Worksheet 5: Ohm’s Law and DC Circuits¶

Understanding the fundamental principles of electrical circuits is crucial in physics and engineering. This lab focuses on Ohm’s Law, the behavior of resistors and Light Emitting Diodes (LEDs) in circuits, and the measurement of resistivity in conductive materials. These principles help us analyze voltage, current, and resistance in different electrical components and configurations.

Ohm’s Law¶

Ohm’s Law describes the relationship between voltage $V$ , current $I$ , and resistance $R$ :

$V = IR$

This equation shows that the current flowing through a resistor is directly proportional to the applied voltage and inversely proportional to its resistance. In this lab, we will verify Ohm’s Law experimentally using different resistors.

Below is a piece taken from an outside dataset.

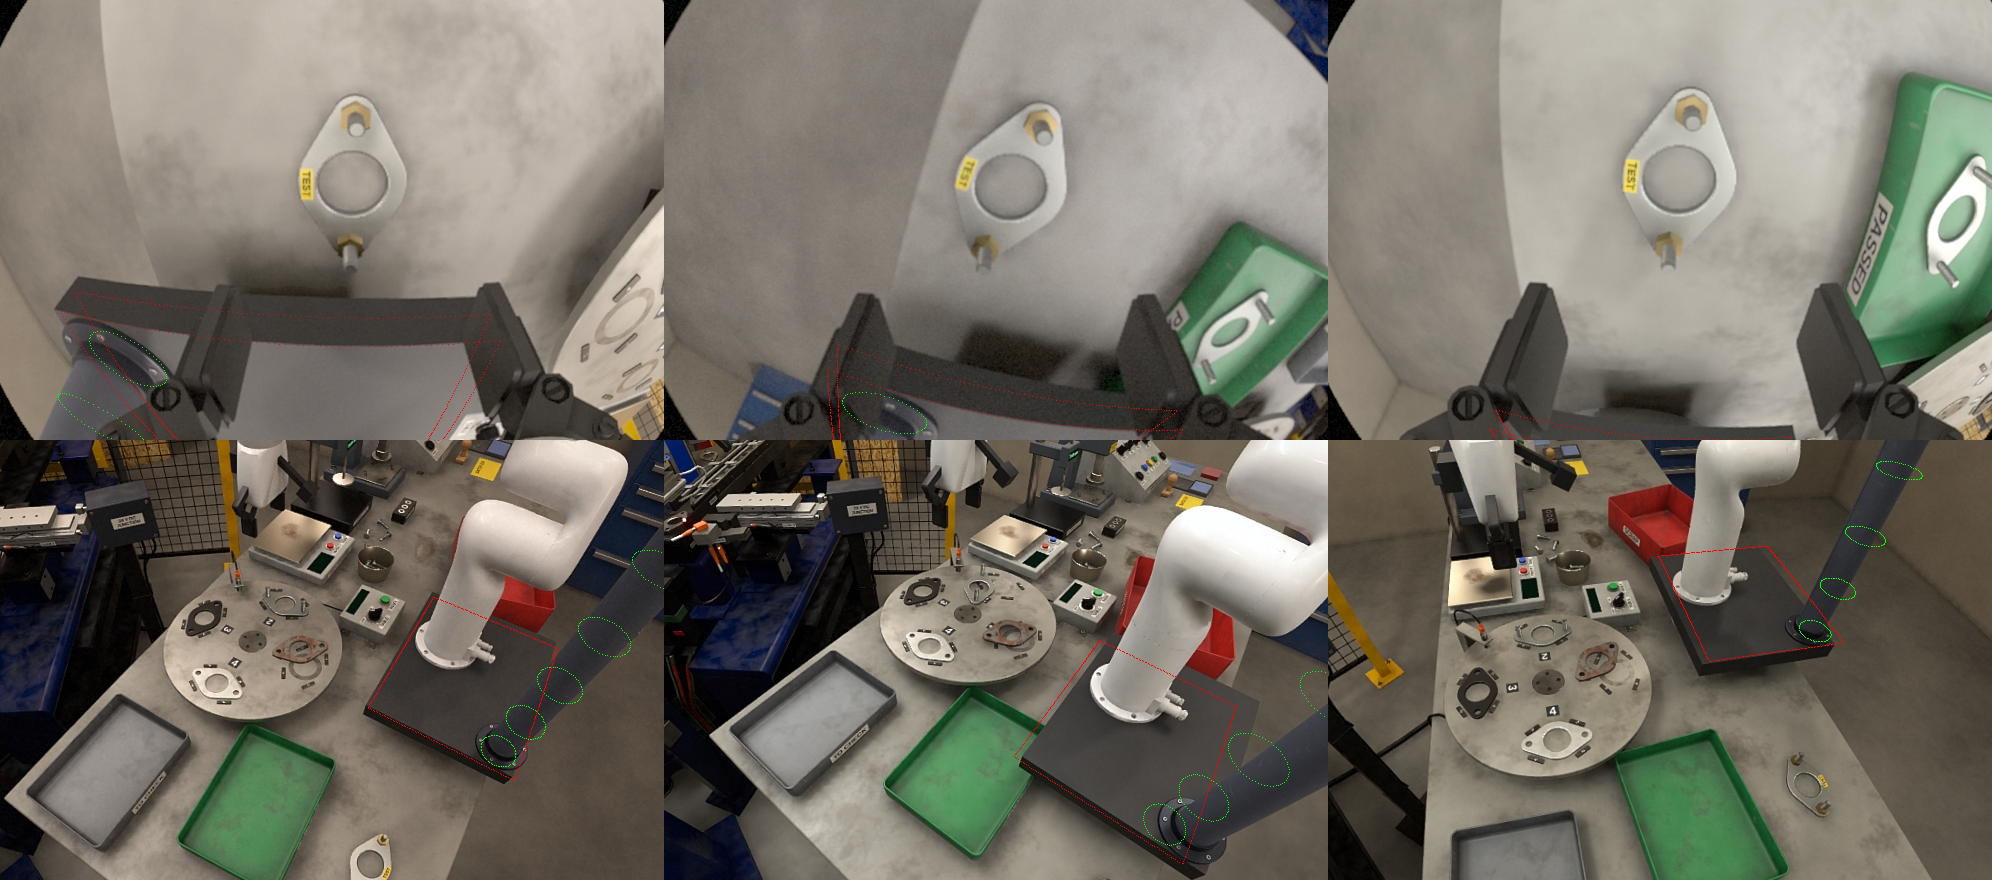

Resistors and Their Properties¶

Resistors obey Ohm’s Law and can be characterized by their resistance value (measured in Ohms, $\Omega$ ). Resistance depends on the material’s resistivity ( $\rho$ ), the resistor’s length ( $L$ ), and its cross-sectional area ( $A$ ):

$R = \rho \frac{L}{A}$

This relationship is crucial for measuring resistivity, as explored in Measurement 3 of this lab.

Light Emitting Diodes (LEDs)¶

Unlike resistors, LEDs are non-Ohmic components, meaning their current-voltage ( $I$ - $V$ ) relationship is nonlinear. LEDs have a turn-on voltage, below which they do not conduct. The I-V characteristic curve of an LED differs from that of an Ohmic resistor, and we will analyze these differences experimentally.

Measurement Instruments¶

To accurately measure voltage, current, and resistance, we will use Digital Multimeters (DMMs): - Ammeter (DMM in current mode): Measures current; must be connected in series with the circuit. - Voltmeter (DMM in voltage mode): Measures voltage; must be connected in parallel across a circuit element.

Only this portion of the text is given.